Emerging research techniques offer promising avenues for advancing our understanding of XRRA1 function. CRISPR-Cas9 gene editing allows precise manipulation of XRRA1 genomic sequences to create knockout cell lines or introduce specific mutations for structure-function analysis. Live-cell imaging using fluorescently tagged XRRA1 can reveal dynamic changes in localization and interactions following radiation exposure in real-time. Proximity-based labeling approaches (BioID or APEX) could identify novel protein interaction partners within the cellular microenvironment. Single-cell techniques may reveal heterogeneity in XRRA1 expression and function within populations of cancer cells, potentially explaining differential radiation responses. Proteomics approaches focusing on post-translational modifications of XRRA1 could identify regulatory mechanisms controlling its activity. These advanced methodologies, combined with appropriate XRRA1 antibodies and expression systems, represent the frontier of research into this radiation response protein.

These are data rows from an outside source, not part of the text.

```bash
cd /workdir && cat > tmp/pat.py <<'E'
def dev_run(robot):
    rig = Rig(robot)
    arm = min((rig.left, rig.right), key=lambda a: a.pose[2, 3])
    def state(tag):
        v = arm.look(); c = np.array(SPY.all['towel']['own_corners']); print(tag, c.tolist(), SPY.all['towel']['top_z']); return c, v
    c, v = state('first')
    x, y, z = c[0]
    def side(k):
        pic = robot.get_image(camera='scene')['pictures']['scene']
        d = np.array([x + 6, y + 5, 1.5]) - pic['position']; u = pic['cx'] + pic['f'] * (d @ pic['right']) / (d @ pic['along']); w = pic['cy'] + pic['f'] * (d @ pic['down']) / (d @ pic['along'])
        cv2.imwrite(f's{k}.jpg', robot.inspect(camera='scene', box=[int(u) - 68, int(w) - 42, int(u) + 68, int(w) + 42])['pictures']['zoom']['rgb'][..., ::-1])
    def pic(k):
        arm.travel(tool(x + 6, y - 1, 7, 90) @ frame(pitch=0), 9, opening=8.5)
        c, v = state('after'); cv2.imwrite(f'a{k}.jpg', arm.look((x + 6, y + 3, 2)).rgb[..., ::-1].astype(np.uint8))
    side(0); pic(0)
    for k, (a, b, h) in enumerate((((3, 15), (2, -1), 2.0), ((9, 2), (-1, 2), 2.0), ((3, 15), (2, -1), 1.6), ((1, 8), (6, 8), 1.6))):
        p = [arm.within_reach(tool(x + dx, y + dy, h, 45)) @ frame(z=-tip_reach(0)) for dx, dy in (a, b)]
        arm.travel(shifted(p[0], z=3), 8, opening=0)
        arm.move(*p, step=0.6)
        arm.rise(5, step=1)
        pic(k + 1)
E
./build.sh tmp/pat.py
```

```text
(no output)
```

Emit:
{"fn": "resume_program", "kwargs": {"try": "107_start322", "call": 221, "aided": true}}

XRRA1 research has potential implications for improving cancer radiotherapy outcomes. The protein's role in radiation resistance mechanisms suggests it could serve as a biomarker for predicting tumor radiotherapy response. Methodological approaches for clinical translation include: (1) Immunohistochemical analysis of XRRA1 expression in pre-treatment tumor biopsies correlated with clinical outcomes; (2) Development of XRRA1 expression or activity assays that could guide radiation dose personalization; (3) Investigation of pharmacological modulators of XRRA1 activity that might overcome radiation resistance; (4) Combination studies of XRRA1 targeting with standard radiotherapy protocols. The finding that XRRA1 might affect Ku86 localization suggests potential synergies with DNA repair inhibitors. Researchers should focus on validating XRRA1 as a predictive biomarker across diverse tumor types and establishing standardized detection protocols suitable for clinical implementation.